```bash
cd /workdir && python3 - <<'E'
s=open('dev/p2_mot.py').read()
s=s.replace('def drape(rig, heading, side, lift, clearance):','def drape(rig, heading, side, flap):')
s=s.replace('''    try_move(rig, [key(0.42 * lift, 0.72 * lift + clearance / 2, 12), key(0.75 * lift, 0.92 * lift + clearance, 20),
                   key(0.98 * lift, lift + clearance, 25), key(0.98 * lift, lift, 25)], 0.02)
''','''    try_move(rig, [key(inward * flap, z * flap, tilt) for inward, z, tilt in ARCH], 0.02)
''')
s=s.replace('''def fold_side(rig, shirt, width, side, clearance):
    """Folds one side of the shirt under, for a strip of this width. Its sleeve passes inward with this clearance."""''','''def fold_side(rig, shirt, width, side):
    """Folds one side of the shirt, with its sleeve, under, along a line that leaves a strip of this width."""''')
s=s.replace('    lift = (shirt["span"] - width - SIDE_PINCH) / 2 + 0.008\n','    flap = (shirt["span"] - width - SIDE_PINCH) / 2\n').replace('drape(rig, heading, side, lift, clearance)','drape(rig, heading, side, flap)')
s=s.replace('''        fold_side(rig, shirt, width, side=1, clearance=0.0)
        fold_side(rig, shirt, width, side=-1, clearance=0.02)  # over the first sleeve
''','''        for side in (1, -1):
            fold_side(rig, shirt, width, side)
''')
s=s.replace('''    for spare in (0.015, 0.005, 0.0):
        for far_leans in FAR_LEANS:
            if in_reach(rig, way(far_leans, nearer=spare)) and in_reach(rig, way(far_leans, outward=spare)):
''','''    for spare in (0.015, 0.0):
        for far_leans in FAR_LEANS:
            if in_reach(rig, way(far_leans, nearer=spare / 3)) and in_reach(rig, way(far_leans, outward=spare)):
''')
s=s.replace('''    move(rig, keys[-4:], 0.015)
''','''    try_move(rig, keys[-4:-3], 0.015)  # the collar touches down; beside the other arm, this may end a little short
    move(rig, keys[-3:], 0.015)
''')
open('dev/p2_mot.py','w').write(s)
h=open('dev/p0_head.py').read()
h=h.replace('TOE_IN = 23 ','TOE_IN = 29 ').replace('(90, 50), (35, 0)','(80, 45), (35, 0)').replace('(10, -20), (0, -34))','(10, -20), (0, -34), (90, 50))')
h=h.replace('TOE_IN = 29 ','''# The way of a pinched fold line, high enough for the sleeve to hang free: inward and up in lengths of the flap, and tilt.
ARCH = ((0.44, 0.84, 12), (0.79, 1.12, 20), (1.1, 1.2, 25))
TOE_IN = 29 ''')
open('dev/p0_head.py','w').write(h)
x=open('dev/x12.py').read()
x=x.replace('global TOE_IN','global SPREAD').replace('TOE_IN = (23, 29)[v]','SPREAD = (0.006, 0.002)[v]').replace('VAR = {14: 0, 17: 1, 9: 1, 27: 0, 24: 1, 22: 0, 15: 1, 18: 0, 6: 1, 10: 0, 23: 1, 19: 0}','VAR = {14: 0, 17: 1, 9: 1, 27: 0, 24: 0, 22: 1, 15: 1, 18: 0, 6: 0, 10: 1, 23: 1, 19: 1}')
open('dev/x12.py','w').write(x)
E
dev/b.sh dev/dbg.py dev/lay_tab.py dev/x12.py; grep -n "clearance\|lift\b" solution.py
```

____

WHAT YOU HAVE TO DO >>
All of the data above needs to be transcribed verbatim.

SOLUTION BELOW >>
```bash
cd /workdir && python3 - <<'E'
s=open('dev/p2_mot.py').read()
s=s.replace('def drape(rig, heading, side, lift, clearance):','def drape(rig, heading, side, flap):')
s=s.replace('''    try_move(rig, [key(0.42 * lift, 0.72 * lift + clearance / 2, 12), key(0.75 * lift, 0.92 * lift + clearance, 20),
                   key(0.98 * lift, lift + clearance, 25), key(0.98 * lift, lift, 25)], 0.02)
''','''    try_move(rig, [key(inward * flap, z * flap, tilt) for inward, z, tilt in ARCH], 0.02)
''')
s=s.replace('''def fold_side(rig, shirt, width, side, clearance):
    """Folds one side of the shirt under, for a strip of this width. Its sleeve passes inward with this clearance."""''','''def fold_side(rig, shirt, width, side):
    """Folds one side of the shirt, with its sleeve, under, along a line that leaves a strip of this width."""''')
s=s.replace('    lift = (shirt["span"] - width - SIDE_PINCH) / 2 + 0.008\n','    flap = (shirt["span"] - width - SIDE_PINCH) / 2\n').replace('drape(rig, heading, side, lift, clearance)','drape(rig, heading, side, flap)')
s=s.replace('''        fold_side(rig, shirt, width, side=1, clearance=0.0)
        fold_side(rig, shirt, width, side=-1, clearance=0.02)  # over the first sleeve
''','''        for side in (1, -1):
            fold_side(rig, shirt, width, side)
''')
s=s.replace('''    for spare in (0.015, 0.005, 0.0):
        for far_leans in FAR_LEANS:
            if in_reach(rig, way(far_leans, nearer=spare)) and in_reach(rig, way(far_leans, outward=spare)):
''','''    for spare in (0.015, 0.0):
        for far_leans in FAR_LEANS:
            if in_reach(rig, way(far_leans, nearer=spare / 3)) and in_reach(rig, way(far_leans, outward=spare)):
''')
s=s.replace('''    move(rig, keys[-4:], 0.015)
''','''    try_move(rig, keys[-4:-3], 0.015)  # the collar touches down; beside the other arm, this may end a little short
    move(rig, keys[-3:], 0.015)
''')
open('dev/p2_mot.py','w').write(s)
h=open('dev/p0_head.py').read()
h=h.replace('TOE_IN = 23 ','TOE_IN = 29 ').replace('(90, 50), (35, 0)','(80, 45), (35, 0)').replace('(10, -20), (0, -34))','(10, -20), (0, -34), (90, 50))')
h=h.replace('TOE_IN = 29 ','''# The way of a pinched fold line, high enough for the sleeve to hang free: inward and up in lengths of the flap, and tilt.
ARCH = ((0.44, 0.84, 12), (0.79, 1.12, 20), (1.1, 1.2, 25))
TOE_IN = 29 ''')
open('dev/p0_head.py','w').write(h)
x=open('dev/x12.py').read()
x=x.replace('global TOE_IN','global SPREAD').replace('TOE_IN = (23, 29)[v]','SPREAD = (0.006, 0.002)[v]').replace('VAR = {14: 0, 17: 1, 9: 1, 27: 0, 24: 1, 22: 0, 15: 1, 18: 0, 6: 1, 10: 0, 23: 1, 19: 0}','VAR = {14: 0, 17: 1, 9: 1, 27: 0, 24: 0, 22: 1, 15: 1, 18: 0, 6: 0, 10: 1, 23: 1, 19: 1}')
open('dev/x12.py','w').write(x)
E
dev/b.sh dev/dbg.py dev/lay_tab.py dev/x12.py; grep -n "clearance\|lift\b" solution.py
```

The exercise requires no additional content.